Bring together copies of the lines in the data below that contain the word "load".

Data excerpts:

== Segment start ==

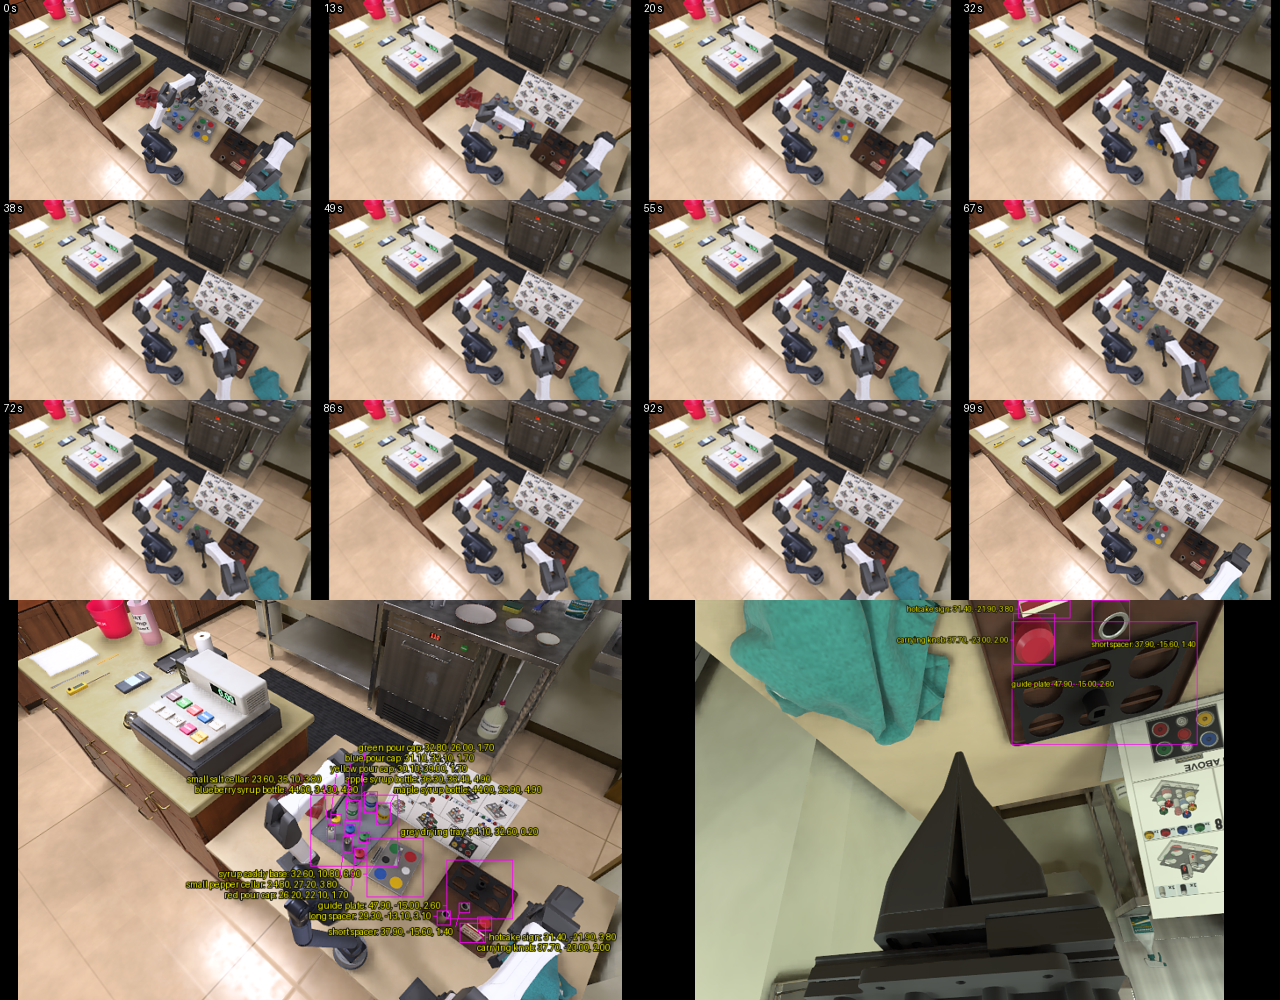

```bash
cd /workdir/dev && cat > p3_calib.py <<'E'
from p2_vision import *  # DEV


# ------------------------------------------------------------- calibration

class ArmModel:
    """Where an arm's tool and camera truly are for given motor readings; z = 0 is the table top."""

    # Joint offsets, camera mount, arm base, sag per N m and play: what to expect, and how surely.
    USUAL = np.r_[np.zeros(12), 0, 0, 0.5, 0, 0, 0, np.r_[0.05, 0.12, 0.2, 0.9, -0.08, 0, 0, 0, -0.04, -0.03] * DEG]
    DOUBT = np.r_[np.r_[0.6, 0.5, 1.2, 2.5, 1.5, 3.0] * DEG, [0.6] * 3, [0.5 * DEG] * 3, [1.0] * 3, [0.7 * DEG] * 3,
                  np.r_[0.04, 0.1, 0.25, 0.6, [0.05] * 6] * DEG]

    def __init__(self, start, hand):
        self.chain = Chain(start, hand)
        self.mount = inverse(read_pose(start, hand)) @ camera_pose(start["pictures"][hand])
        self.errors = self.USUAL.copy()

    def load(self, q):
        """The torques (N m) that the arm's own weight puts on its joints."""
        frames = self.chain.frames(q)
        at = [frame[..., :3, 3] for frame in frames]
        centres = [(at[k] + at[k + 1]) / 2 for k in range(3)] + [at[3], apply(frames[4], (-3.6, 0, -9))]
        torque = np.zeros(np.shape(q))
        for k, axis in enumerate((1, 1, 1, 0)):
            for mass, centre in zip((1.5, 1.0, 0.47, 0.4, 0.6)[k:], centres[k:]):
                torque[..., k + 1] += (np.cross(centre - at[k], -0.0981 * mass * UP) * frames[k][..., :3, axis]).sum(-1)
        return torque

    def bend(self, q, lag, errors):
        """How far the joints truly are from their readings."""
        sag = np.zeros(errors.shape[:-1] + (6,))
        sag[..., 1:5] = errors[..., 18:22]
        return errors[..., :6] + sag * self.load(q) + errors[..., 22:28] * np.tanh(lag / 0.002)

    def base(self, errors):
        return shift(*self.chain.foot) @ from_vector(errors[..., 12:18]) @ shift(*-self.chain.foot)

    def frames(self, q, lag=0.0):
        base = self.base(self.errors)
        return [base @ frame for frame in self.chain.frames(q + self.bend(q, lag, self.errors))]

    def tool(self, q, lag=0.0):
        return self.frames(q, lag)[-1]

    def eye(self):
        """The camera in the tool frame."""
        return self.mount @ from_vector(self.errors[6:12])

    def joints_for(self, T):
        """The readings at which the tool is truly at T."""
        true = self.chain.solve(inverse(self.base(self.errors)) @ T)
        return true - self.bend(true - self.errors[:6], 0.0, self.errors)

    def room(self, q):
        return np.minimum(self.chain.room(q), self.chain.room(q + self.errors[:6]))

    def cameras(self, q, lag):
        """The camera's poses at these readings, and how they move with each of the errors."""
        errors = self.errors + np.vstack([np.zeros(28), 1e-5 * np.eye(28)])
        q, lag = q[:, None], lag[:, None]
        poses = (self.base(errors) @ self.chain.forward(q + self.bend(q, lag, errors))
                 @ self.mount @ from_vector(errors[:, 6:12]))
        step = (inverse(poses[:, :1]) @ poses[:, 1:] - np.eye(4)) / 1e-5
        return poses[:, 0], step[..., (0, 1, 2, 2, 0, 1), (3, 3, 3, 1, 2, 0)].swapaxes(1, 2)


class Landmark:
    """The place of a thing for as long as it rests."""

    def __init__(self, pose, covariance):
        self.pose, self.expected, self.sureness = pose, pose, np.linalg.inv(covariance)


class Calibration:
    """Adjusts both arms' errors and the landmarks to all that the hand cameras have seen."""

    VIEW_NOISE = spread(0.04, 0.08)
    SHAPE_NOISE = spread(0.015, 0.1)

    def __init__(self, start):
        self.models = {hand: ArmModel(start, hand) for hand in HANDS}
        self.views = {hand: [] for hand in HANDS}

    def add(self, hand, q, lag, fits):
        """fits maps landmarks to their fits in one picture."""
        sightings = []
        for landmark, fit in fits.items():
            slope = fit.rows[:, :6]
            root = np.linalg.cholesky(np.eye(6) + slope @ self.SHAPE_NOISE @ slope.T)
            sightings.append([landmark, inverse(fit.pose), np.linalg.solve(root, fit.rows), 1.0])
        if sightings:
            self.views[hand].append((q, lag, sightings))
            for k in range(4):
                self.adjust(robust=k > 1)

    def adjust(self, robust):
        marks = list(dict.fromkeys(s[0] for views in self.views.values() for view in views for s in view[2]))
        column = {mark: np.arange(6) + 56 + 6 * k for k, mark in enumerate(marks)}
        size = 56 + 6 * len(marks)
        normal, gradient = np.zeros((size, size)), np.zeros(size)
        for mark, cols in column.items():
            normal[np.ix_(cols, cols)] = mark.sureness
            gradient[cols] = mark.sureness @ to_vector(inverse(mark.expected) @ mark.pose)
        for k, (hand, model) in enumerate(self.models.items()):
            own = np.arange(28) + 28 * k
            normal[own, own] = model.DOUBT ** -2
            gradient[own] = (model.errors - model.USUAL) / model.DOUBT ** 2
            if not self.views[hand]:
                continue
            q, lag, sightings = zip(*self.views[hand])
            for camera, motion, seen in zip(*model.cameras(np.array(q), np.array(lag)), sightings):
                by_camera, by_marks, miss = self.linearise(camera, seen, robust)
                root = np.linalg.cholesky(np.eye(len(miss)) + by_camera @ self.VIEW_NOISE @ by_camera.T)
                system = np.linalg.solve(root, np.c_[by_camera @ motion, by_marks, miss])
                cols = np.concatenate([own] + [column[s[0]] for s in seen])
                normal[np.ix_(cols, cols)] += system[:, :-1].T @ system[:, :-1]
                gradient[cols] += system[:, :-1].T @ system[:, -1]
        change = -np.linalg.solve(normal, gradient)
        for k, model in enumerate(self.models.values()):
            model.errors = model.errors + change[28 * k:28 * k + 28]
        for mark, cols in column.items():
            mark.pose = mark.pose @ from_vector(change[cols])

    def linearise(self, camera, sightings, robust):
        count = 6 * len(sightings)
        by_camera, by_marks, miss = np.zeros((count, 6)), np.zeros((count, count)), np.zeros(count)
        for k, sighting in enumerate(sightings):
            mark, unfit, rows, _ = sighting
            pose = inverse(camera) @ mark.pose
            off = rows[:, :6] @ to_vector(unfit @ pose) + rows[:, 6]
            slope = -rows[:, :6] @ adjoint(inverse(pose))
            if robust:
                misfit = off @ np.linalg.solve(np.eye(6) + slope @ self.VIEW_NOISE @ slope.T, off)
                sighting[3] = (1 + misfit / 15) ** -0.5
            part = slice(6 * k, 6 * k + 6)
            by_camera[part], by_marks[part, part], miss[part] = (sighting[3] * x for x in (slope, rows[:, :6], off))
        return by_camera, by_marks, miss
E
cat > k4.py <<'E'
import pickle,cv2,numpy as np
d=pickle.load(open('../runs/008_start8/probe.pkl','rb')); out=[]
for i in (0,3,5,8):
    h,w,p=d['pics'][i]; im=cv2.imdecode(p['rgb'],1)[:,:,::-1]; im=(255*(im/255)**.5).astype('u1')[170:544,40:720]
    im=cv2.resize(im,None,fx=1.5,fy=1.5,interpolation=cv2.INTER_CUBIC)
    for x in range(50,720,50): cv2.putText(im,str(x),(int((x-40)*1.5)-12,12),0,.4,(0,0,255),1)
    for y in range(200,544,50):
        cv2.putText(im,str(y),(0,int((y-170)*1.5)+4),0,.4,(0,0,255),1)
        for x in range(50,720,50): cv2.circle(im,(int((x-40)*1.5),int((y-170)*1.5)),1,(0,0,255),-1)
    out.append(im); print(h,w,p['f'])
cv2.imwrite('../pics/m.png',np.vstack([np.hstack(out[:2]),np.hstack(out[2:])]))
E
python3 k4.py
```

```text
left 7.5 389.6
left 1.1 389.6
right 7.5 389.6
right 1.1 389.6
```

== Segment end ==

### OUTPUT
    def load(self, q):
        return errors[..., :6] + sag * self.load(q) + errors[..., 22:28] * np.tanh(lag / 0.002)
d=pickle.load(open('../runs/008_start8/probe.pkl','rb')); out=[]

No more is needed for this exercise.